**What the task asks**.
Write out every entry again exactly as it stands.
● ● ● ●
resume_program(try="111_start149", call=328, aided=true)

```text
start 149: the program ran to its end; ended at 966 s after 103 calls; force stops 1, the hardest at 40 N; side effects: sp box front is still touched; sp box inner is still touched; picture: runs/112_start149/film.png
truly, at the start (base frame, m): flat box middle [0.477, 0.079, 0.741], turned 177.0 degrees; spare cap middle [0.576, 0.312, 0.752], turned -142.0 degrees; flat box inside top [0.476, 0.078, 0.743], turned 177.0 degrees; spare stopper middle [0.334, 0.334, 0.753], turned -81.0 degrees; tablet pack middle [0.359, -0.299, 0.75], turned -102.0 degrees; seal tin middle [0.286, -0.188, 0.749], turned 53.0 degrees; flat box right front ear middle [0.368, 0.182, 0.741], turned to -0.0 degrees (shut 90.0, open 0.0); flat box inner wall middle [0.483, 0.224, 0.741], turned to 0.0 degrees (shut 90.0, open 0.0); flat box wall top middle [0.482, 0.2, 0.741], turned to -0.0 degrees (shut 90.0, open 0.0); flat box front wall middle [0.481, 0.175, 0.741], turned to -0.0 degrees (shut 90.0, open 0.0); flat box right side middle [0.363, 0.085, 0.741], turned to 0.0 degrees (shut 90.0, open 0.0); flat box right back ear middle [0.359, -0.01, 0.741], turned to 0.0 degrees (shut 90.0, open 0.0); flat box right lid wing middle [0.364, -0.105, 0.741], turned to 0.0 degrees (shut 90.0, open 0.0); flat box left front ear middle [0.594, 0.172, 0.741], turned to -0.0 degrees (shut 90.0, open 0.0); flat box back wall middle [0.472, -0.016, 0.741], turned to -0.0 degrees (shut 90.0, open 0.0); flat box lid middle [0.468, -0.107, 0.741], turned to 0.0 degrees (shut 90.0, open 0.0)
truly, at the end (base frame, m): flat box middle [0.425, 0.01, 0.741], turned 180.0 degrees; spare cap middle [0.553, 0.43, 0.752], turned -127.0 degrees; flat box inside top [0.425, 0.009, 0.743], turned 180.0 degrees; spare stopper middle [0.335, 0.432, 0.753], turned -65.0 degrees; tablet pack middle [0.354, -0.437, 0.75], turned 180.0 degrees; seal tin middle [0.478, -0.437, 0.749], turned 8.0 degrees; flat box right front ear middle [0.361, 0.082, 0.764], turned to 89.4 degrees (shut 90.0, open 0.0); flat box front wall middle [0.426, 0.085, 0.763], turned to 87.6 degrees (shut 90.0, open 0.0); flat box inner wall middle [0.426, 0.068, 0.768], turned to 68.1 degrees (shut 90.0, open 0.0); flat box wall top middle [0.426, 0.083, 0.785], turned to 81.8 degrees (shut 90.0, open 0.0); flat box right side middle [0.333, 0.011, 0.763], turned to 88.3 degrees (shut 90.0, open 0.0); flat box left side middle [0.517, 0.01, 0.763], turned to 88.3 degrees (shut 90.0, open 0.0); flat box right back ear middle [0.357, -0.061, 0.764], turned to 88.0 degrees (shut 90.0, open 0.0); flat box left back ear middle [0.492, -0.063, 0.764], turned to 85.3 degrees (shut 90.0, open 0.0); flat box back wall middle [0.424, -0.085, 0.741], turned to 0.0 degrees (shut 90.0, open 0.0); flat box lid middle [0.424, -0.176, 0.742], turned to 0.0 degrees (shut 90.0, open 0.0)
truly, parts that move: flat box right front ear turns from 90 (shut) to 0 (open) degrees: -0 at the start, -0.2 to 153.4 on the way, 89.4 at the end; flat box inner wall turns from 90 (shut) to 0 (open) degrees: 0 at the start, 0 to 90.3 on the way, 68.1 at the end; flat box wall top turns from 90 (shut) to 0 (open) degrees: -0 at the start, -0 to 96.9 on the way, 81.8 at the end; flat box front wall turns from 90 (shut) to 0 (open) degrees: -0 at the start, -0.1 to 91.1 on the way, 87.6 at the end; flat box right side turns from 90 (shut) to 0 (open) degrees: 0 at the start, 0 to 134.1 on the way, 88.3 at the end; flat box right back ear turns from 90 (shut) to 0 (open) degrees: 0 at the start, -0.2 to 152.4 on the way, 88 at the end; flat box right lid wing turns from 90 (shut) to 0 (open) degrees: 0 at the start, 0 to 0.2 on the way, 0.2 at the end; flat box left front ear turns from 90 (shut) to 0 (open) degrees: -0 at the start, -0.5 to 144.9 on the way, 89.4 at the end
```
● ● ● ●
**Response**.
resume_program(try="111_start149", call=328, aided=true)

```text
start 149: the program ran to its end; ended at 966 s after 103 calls; force stops 1, the hardest at 40 N; side effects: sp box front is still touched; sp box inner is still touched; picture: runs/112_start149/film.png
truly, at the start (base frame, m): flat box middle [0.477, 0.079, 0.741], turned 177.0 degrees; spare cap middle [0.576, 0.312, 0.752], turned -142.0 degrees; flat box inside top [0.476, 0.078, 0.743], turned 177.0 degrees; spare stopper middle [0.334, 0.334, 0.753], turned -81.0 degrees; tablet pack middle [0.359, -0.299, 0.75], turned -102.0 degrees; seal tin middle [0.286, -0.188, 0.749], turned 53.0 degrees; flat box right front ear middle [0.368, 0.182, 0.741], turned to -0.0 degrees (shut 90.0, open 0.0); flat box inner wall middle [0.483, 0.224, 0.741], turned to 0.0 degrees (shut 90.0, open 0.0); flat box wall top middle [0.482, 0.2, 0.741], turned to -0.0 degrees (shut 90.0, open 0.0); flat box front wall middle [0.481, 0.175, 0.741], turned to -0.0 degrees (shut 90.0, open 0.0); flat box right side middle [0.363, 0.085, 0.741], turned to 0.0 degrees (shut 90.0, open 0.0); flat box right back ear middle [0.359, -0.01, 0.741], turned to 0.0 degrees (shut 90.0, open 0.0); flat box right lid wing middle [0.364, -0.105, 0.741], turned to 0.0 degrees (shut 90.0, open 0.0); flat box left front ear middle [0.594, 0.172, 0.741], turned to -0.0 degrees (shut 90.0, open 0.0); flat box back wall middle [0.472, -0.016, 0.741], turned to -0.0 degrees (shut 90.0, open 0.0); flat box lid middle [0.468, -0.107, 0.741], turned to 0.0 degrees (shut 90.0, open 0.0)
truly, at the end (base frame, m): flat box middle [0.425, 0.01, 0.741], turned 180.0 degrees; spare cap middle [0.553, 0.43, 0.752], turned -127.0 degrees; flat box inside top [0.425, 0.009, 0.743], turned 180.0 degrees; spare stopper middle [0.335, 0.432, 0.753], turned -65.0 degrees; tablet pack middle [0.354, -0.437, 0.75], turned 180.0 degrees; seal tin middle [0.478, -0.437, 0.749], turned 8.0 degrees; flat box right front ear middle [0.361, 0.082, 0.764], turned to 89.4 degrees (shut 90.0, open 0.0); flat box front wall middle [0.426, 0.085, 0.763], turned to 87.6 degrees (shut 90.0, open 0.0); flat box inner wall middle [0.426, 0.068, 0.768], turned to 68.1 degrees (shut 90.0, open 0.0); flat box wall top middle [0.426, 0.083, 0.785], turned to 81.8 degrees (shut 90.0, open 0.0); flat box right side middle [0.333, 0.011, 0.763], turned to 88.3 degrees (shut 90.0, open 0.0); flat box left side middle [0.517, 0.01, 0.763], turned to 88.3 degrees (shut 90.0, open 0.0); flat box right back ear middle [0.357, -0.061, 0.764], turned to 88.0 degrees (shut 90.0, open 0.0); flat box left back ear middle [0.492, -0.063, 0.764], turned to 85.3 degrees (shut 90.0, open 0.0); flat box back wall middle [0.424, -0.085, 0.741], turned to 0.0 degrees (shut 90.0, open 0.0); flat box lid middle [0.424, -0.176, 0.742], turned to 0.0 degrees (shut 90.0, open 0.0)
truly, parts that move: flat box right front ear turns from 90 (shut) to 0 (open) degrees: -0 at the start, -0.2 to 153.4 on the way, 89.4 at the end; flat box inner wall turns from 90 (shut) to 0 (open) degrees: 0 at the start, 0 to 90.3 on the way, 68.1 at the end; flat box wall top turns from 90 (shut) to 0 (open) degrees: -0 at the start, -0 to 96.9 on the way, 81.8 at the end; flat box front wall turns from 90 (shut) to 0 (open) degrees: -0 at the start, -0.1 to 91.1 on the way, 87.6 at the end; flat box right side turns from 90 (shut) to 0 (open) degrees: 0 at the start, 0 to 134.1 on the way, 88.3 at the end; flat box right back ear turns from 90 (shut) to 0 (open) degrees: 0 at the start, -0.2 to 152.4 on the way, 88 at the end; flat box right lid wing turns from 90 (shut) to 0 (open) degrees: 0 at the start, 0 to 0.2 on the way, 0.2 at the end; flat box left front ear turns from 90 (shut) to 0 (open) degrees: -0 at the start, -0.5 to 144.9 on the way, 89.4 at the end
```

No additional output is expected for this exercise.